S’È FFESSATE CUM’È GGEGGILLE TOZZE P’I GALLINE – Traduzione: Si è fissato come Luigino Tozzi – Significato: Espressione utilizzata per indicare quelle persone che si intestardiscono per qualcuno o per qualcosa.
Nb: Ggeggille Tozze è passato alla storia minore di Lucera per la sua passione, quasi maniacale, per la carne di pollo.

CHI CAMBA, VÉDE – Traduzione: Che vivrà, vedrà – Significato: Il tempo ristabilisce la verità soprattutto su promesse fatte.
Nb: Il modo di dire è attribuito a “Bbritte“, un popolano che si chiamava Angelo Michele Britti. Era un ciabattino semianalfabeta, che faceva anche il sagrestano d‘a Cchjisa granne (del Duomo); molto noto sia per le sue idee socialiste sia per la vivacità del suo carattere. La frase sarebbe stata urlata dal campanile della Cattedrale durante un comizio elettorale all’indirizzo di un politico che si stava dilungando sulle solite promesse delle campagne elettorali. Secondo un’altra versione la frase fu, invece, pronunciata da Alberto Tasca, anche lui socialista, molto conosciuto per la sua attività di maschera al cinema Roma e Lepore.

– VACCIU CCUNDE ‘A CARACOZZE ‘A FOGGE! – Traduzione: Vallo a raccontare a Caracozze a Foggia: Significato: Ma chi credi di imbrogliare!
Nb:” Caracozze” era un famoso personaggio foggiano che, per troppa ingenuità, credeva a tutto e a tutti.
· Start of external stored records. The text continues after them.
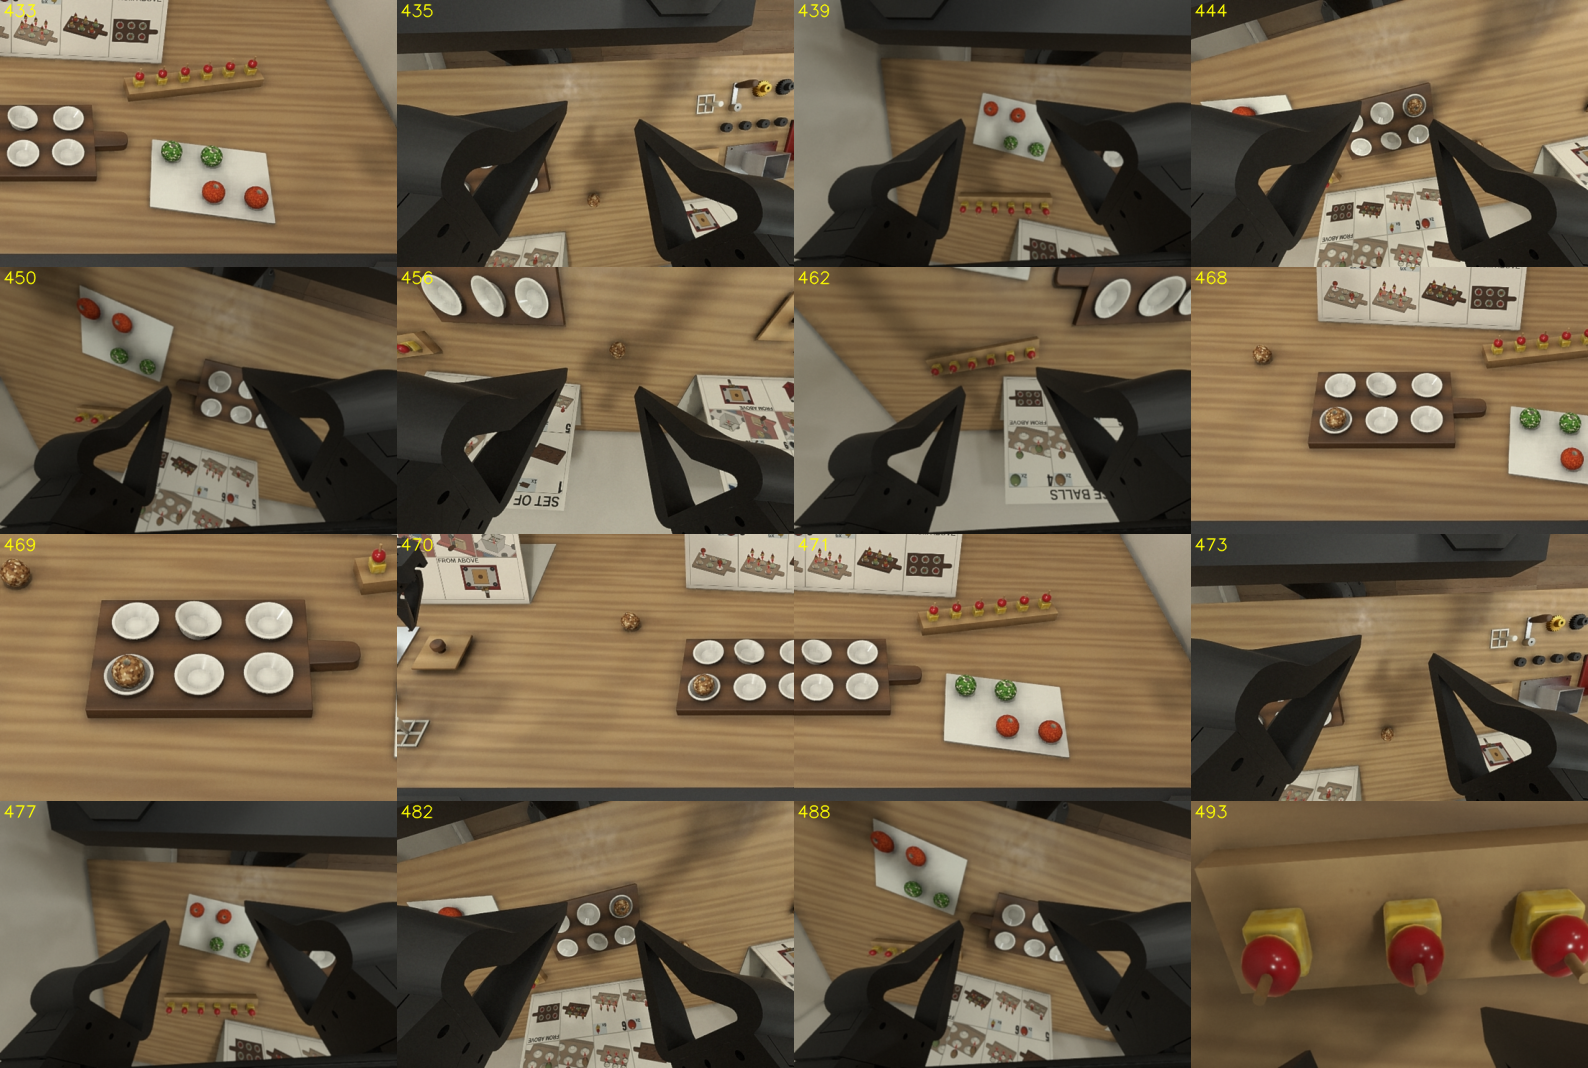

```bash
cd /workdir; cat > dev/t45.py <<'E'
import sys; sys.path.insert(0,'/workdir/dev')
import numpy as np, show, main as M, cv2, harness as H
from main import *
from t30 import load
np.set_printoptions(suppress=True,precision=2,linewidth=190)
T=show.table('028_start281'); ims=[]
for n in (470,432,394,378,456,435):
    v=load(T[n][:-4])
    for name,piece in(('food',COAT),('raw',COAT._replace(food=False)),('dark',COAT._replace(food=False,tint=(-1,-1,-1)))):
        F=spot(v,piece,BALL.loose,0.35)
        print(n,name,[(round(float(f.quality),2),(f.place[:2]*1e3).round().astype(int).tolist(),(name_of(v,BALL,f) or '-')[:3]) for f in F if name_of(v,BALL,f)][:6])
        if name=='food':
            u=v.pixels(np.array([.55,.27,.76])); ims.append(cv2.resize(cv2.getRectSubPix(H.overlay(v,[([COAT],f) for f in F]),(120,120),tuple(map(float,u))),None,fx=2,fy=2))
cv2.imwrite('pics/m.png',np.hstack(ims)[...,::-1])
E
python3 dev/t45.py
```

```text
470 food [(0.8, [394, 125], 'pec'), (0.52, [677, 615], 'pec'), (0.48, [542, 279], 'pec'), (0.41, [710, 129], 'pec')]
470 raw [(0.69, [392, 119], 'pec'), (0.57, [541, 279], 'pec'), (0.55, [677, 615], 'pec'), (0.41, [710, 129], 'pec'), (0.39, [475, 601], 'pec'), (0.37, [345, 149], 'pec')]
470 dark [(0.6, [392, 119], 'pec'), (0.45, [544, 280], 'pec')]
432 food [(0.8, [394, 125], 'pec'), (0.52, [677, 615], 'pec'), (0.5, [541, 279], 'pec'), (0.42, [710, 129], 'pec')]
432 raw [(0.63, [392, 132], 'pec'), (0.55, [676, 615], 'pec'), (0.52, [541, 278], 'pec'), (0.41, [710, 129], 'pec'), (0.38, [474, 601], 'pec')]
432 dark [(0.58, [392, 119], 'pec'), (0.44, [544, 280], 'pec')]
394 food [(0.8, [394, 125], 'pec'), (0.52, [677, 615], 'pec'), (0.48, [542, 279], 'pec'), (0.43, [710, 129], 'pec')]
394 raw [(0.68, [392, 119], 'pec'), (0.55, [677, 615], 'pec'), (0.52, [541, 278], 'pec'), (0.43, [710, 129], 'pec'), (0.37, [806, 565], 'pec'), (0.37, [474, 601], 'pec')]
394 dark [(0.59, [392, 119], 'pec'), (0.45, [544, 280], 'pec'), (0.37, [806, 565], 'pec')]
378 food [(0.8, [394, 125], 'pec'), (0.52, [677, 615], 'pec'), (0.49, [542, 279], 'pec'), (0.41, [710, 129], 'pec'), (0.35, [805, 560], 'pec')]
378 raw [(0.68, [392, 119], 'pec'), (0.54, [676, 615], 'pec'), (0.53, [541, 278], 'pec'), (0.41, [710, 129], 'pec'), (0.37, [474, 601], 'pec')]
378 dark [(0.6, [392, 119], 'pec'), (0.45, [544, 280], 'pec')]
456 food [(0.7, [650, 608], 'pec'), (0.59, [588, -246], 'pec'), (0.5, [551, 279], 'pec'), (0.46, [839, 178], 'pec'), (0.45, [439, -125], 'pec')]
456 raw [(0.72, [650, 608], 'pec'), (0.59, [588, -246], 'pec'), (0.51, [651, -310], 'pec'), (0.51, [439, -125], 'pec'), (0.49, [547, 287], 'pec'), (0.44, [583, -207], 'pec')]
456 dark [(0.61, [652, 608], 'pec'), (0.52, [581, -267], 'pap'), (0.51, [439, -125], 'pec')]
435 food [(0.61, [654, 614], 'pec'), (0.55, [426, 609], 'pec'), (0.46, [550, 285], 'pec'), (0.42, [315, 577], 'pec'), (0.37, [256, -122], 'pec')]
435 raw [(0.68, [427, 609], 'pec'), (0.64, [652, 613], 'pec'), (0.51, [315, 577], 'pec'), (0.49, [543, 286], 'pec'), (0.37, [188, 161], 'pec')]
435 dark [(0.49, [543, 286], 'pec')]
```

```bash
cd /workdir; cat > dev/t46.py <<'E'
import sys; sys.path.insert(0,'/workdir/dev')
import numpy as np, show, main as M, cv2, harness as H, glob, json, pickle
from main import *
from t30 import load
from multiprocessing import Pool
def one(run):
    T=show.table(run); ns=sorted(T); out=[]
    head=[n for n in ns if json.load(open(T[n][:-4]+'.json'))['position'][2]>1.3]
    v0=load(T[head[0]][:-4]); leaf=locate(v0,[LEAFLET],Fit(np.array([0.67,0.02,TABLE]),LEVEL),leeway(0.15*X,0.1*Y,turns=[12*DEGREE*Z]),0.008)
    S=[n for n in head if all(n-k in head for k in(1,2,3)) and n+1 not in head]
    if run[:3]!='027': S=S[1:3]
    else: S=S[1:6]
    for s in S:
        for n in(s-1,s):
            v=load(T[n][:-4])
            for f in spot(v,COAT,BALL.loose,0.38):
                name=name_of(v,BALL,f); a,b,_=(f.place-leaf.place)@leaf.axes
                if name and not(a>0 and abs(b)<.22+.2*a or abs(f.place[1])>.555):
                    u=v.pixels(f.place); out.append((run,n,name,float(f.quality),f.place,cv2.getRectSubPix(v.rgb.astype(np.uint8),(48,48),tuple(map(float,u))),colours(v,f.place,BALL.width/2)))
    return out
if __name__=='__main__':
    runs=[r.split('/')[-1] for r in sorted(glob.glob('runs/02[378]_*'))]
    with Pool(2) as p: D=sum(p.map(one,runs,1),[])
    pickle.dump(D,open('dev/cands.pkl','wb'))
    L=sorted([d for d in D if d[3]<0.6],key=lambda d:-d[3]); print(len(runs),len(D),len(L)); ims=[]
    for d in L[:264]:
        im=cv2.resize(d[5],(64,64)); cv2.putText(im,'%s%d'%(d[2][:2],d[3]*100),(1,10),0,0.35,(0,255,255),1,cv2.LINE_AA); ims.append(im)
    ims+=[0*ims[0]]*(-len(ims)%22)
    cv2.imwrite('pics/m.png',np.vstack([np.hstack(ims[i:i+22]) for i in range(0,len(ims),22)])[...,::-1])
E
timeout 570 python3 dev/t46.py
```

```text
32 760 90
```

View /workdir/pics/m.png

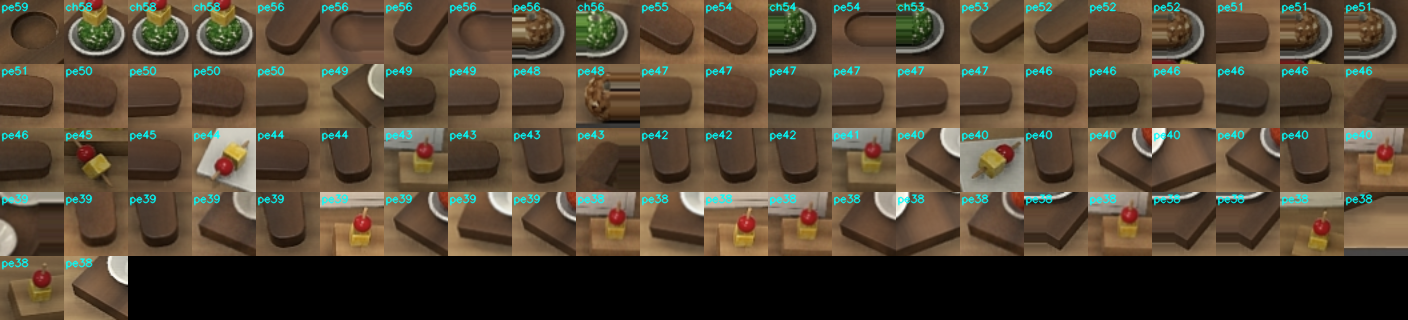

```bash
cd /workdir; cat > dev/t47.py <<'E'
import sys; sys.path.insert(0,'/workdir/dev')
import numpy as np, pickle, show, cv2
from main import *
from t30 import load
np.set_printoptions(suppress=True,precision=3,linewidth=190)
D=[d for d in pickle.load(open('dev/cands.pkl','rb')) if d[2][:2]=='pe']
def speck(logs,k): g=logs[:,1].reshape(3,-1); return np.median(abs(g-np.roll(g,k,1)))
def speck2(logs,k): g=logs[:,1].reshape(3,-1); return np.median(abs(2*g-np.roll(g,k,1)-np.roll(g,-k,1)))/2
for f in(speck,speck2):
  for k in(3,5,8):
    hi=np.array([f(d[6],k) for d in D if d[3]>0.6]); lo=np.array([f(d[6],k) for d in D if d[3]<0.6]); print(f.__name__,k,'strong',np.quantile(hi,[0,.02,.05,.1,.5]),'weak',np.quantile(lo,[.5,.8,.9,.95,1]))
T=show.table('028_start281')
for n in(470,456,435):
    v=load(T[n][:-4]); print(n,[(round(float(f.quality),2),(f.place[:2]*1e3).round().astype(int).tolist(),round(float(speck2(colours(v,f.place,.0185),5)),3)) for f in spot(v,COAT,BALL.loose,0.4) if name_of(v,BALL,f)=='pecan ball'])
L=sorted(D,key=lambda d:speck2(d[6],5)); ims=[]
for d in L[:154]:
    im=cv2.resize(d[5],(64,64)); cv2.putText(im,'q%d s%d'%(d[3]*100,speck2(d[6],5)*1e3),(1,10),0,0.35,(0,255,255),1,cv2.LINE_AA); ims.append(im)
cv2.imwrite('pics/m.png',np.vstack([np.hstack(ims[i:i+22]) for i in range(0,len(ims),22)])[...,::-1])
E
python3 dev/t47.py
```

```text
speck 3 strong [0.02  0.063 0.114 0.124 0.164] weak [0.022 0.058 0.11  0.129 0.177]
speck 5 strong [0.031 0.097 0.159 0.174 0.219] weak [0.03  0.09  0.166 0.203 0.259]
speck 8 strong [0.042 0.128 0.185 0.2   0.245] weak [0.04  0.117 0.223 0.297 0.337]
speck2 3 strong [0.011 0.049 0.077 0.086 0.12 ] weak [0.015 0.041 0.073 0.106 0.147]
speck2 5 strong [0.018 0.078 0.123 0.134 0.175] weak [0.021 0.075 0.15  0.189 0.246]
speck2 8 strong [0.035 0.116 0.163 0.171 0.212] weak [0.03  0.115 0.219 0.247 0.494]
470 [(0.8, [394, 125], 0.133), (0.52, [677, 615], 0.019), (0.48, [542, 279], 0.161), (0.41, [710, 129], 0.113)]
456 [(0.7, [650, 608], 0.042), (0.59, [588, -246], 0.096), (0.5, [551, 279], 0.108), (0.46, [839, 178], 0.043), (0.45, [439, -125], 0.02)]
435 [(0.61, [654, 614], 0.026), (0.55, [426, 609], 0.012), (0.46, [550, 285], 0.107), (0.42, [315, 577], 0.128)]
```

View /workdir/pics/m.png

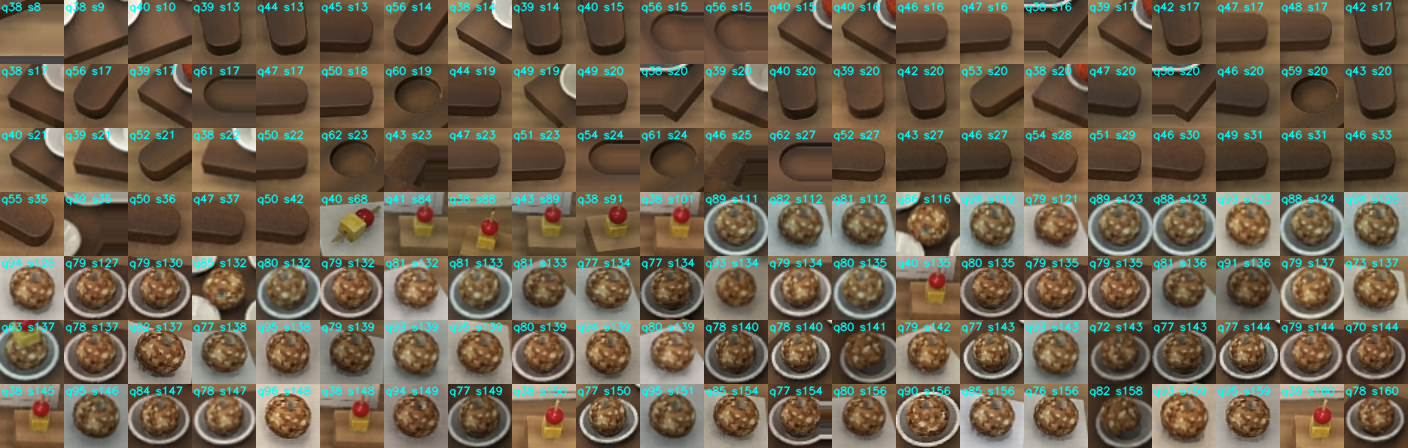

Il detto, usato non solo a Lucera ma anche in molti centri della Capitanata, indicava un credulone.

– VÁCE TURNE TURNE E VÁCE NGÚLE A PPACIÚRNE –Traduzione: Gira intorno intorno e va nel sedere di Paciurne – Significato: Fatti e vicende che ricadono involontariamente su persone estranee alle stesse.
Nb: Paciúrne è un personaggio inventato, richiamato solo per una questione di metrica, che incarna quelle persone che vengono coinvolte in fatti e vicende contro la loro volontà.